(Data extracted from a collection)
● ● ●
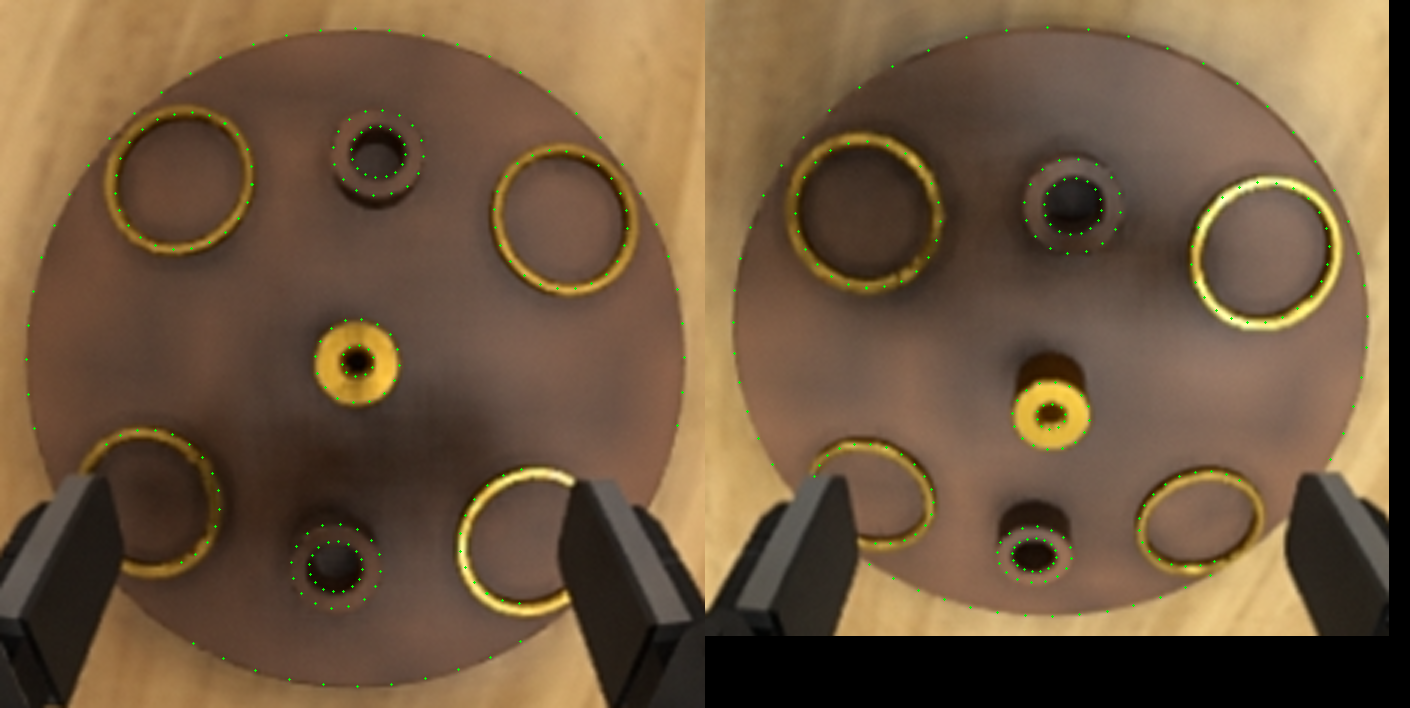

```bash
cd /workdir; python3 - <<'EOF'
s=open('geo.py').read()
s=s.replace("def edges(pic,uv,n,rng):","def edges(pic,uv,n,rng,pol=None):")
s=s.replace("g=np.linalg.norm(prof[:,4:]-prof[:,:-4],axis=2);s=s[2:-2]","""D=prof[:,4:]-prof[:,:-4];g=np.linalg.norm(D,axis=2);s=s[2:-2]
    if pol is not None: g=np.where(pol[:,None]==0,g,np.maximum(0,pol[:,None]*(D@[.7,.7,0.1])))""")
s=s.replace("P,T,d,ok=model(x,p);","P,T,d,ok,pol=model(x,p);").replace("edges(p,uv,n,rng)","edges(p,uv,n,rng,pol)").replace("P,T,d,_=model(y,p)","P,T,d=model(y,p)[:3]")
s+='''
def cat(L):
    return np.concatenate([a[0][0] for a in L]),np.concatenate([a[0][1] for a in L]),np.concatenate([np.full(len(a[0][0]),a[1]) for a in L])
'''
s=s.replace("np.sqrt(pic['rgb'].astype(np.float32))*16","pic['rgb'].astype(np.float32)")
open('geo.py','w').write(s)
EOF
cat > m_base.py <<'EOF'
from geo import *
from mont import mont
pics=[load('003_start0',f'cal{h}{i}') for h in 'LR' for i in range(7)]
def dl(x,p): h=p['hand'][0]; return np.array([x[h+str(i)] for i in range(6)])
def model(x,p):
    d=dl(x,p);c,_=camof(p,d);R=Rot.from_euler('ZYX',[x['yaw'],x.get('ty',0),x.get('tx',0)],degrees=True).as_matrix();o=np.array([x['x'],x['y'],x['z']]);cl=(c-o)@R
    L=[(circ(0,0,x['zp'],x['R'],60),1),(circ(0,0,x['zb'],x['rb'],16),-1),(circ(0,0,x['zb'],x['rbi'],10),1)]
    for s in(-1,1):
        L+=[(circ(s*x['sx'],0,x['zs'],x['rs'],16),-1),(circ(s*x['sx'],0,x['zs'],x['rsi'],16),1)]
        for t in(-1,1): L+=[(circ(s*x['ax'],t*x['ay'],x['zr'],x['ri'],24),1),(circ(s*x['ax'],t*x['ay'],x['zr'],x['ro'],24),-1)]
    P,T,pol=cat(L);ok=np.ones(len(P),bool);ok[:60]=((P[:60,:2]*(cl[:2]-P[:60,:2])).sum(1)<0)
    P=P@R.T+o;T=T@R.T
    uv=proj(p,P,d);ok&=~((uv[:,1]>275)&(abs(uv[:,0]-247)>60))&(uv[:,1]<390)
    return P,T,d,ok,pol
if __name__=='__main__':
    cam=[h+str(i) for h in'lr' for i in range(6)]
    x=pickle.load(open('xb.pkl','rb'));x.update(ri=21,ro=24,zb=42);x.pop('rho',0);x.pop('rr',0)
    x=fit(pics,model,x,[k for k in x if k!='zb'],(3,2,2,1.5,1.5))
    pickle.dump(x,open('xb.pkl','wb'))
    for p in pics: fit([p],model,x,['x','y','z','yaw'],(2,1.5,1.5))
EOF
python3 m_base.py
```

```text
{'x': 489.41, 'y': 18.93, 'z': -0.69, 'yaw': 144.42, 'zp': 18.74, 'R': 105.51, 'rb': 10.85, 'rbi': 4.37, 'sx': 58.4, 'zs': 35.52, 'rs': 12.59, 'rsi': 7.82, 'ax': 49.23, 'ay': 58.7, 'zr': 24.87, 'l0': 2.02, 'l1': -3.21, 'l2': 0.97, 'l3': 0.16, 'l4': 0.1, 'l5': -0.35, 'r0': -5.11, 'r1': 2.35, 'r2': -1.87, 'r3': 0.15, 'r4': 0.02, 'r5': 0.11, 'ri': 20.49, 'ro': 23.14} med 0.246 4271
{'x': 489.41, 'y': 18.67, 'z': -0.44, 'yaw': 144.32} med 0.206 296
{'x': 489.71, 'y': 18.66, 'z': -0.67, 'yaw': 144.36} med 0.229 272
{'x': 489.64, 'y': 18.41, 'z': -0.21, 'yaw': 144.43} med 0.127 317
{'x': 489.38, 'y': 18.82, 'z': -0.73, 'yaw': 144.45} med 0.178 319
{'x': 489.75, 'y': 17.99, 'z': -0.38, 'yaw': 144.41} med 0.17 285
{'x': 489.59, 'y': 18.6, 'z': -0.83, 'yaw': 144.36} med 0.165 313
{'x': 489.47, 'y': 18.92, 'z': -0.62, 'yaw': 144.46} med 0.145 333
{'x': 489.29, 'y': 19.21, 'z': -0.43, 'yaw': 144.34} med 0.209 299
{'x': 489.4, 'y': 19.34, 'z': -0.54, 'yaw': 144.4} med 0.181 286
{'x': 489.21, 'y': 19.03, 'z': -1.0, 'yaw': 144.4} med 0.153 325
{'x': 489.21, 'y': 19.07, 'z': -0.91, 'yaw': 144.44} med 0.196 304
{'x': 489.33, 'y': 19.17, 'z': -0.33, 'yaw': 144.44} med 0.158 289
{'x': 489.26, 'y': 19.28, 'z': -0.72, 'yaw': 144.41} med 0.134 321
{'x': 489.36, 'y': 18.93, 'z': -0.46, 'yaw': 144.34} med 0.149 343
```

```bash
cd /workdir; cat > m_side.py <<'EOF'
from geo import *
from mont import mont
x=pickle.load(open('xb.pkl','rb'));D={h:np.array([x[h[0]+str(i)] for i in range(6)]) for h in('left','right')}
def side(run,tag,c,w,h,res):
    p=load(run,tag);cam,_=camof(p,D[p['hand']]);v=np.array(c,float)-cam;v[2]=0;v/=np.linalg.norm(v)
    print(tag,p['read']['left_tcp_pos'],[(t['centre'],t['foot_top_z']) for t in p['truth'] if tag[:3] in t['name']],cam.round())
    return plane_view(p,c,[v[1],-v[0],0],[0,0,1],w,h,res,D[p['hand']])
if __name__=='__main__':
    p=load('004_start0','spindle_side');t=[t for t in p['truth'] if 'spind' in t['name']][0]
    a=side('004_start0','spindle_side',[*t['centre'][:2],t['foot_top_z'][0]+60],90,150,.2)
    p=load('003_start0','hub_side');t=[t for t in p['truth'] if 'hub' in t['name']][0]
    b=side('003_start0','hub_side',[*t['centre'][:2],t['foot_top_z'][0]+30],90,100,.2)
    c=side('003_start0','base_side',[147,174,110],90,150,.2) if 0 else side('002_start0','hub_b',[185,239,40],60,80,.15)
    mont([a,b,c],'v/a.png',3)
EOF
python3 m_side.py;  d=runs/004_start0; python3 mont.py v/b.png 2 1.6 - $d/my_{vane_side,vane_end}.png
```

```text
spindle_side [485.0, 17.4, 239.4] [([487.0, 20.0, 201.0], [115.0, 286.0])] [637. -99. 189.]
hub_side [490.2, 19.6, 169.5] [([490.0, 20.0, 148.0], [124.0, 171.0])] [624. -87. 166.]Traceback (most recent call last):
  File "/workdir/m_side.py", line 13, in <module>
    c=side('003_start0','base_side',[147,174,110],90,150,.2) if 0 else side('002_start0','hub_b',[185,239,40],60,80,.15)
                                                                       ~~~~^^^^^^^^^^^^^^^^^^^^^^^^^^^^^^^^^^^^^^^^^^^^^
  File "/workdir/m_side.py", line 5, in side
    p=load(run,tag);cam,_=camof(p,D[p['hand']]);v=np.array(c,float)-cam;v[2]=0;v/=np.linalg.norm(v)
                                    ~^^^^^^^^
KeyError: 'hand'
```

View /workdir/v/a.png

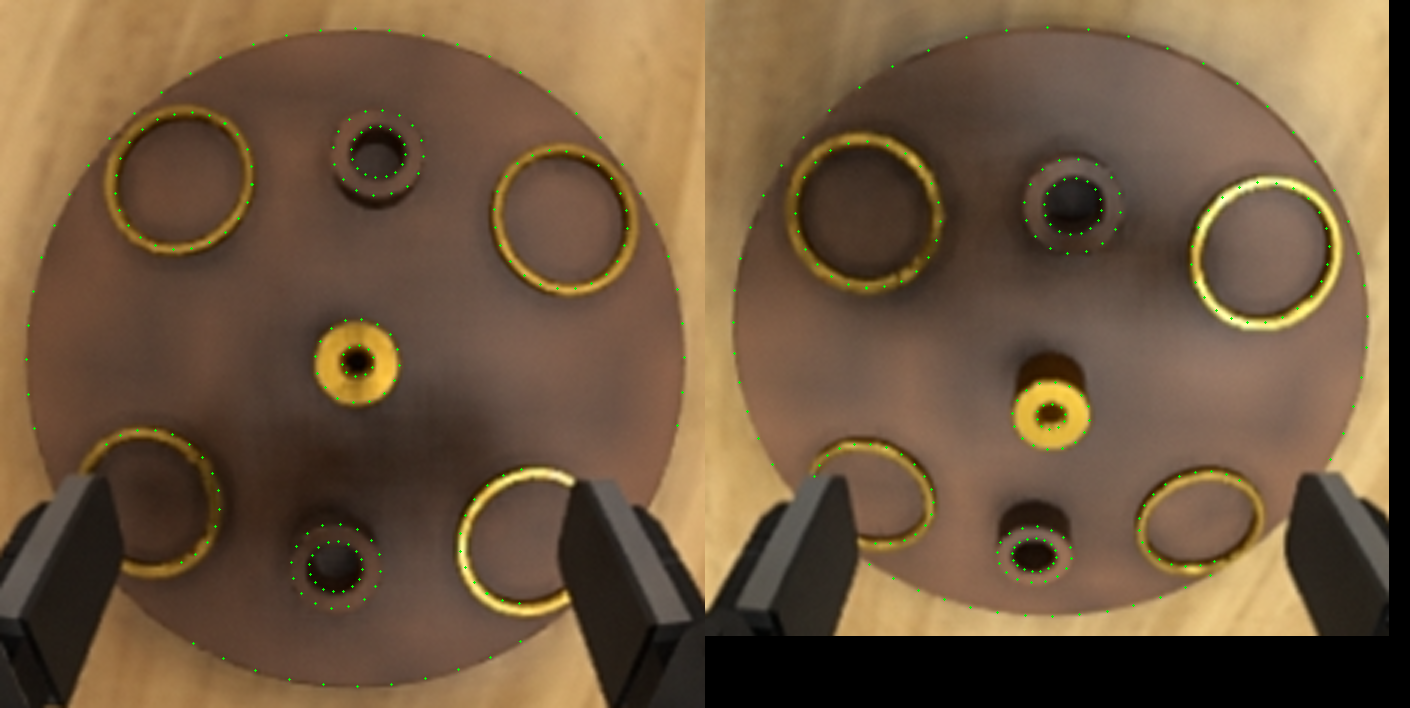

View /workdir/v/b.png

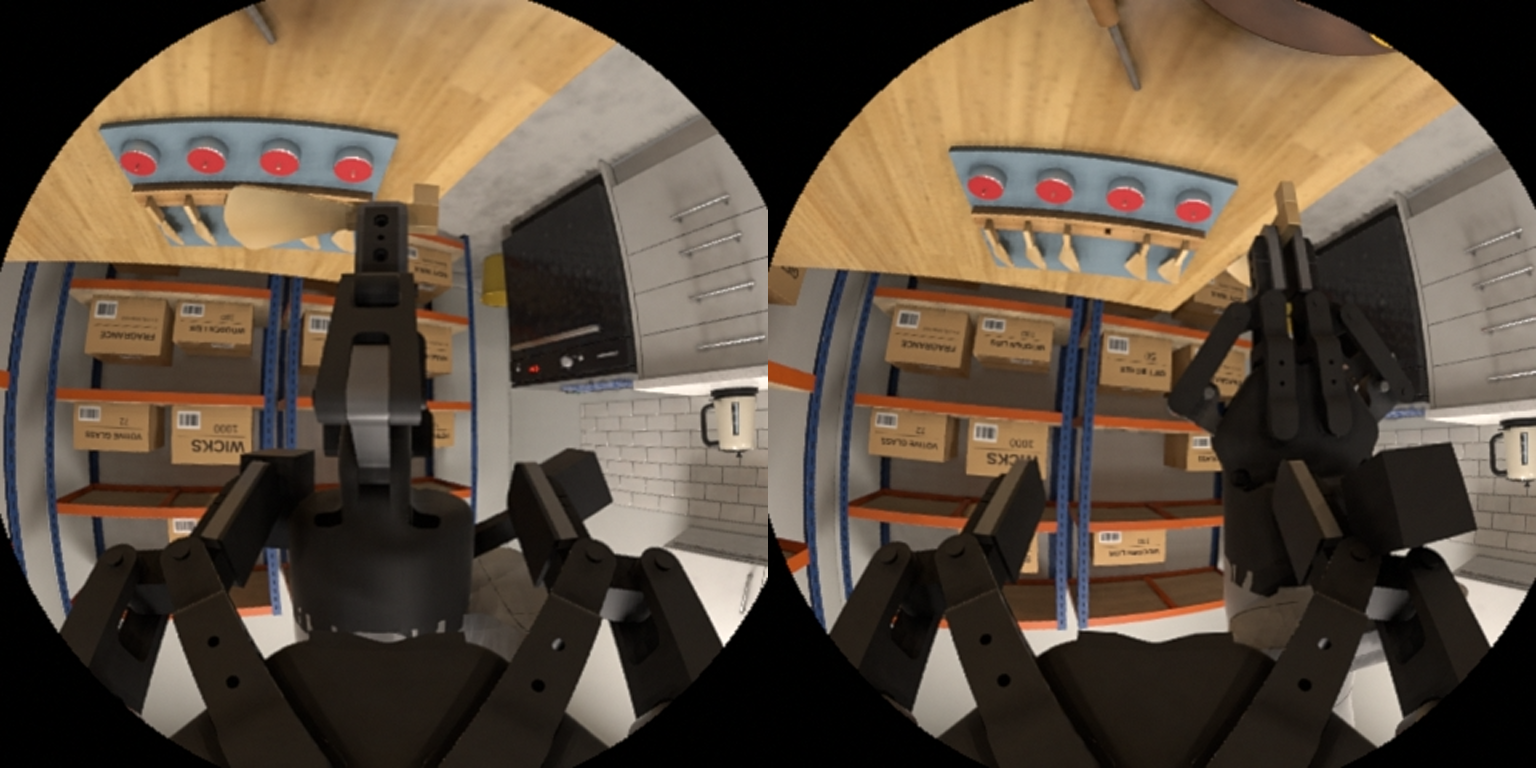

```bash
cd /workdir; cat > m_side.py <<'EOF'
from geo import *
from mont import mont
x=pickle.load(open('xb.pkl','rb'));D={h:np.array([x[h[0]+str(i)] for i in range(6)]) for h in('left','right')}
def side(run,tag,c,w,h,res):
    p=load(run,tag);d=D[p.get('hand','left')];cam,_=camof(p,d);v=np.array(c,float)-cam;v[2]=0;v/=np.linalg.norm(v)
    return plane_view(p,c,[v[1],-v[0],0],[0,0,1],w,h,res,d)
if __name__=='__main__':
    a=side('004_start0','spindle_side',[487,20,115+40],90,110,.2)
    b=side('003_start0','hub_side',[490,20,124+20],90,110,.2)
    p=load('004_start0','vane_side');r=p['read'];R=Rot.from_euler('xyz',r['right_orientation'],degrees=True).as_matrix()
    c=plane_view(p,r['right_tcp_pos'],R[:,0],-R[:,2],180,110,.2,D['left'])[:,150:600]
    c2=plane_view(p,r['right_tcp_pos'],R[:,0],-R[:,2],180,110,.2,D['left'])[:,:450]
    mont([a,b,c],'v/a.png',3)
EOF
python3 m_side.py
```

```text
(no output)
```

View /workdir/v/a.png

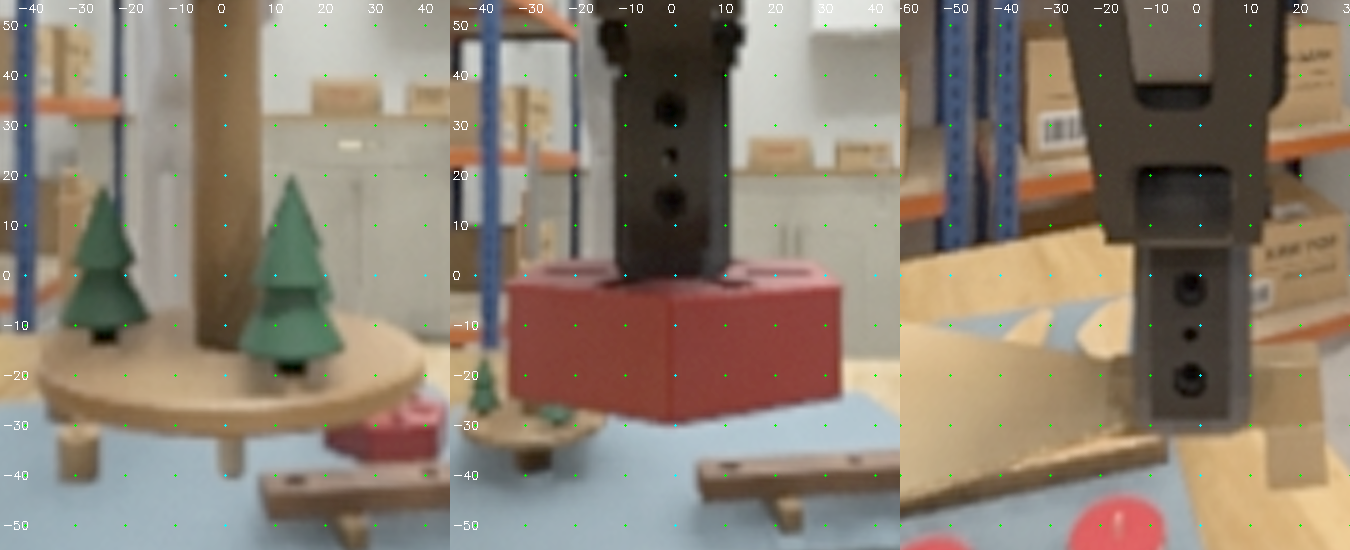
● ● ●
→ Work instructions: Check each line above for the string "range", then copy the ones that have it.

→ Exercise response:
pics=[load('003_start0',f'cal{h}{i}') for h in 'LR' for i in range(7)]
def dl(x,p): h=p['hand'][0]; return np.array([x[h+str(i)] for i in range(6)])
    cam=[h+str(i) for h in'lr' for i in range(6)]
x=pickle.load(open('xb.pkl','rb'));D={h:np.array([x[h[0]+str(i)] for i in range(6)]) for h in('left','right')}
x=pickle.load(open('xb.pkl','rb'));D={h:np.array([x[h[0]+str(i)] for i in range(6)]) for h in('left','right')}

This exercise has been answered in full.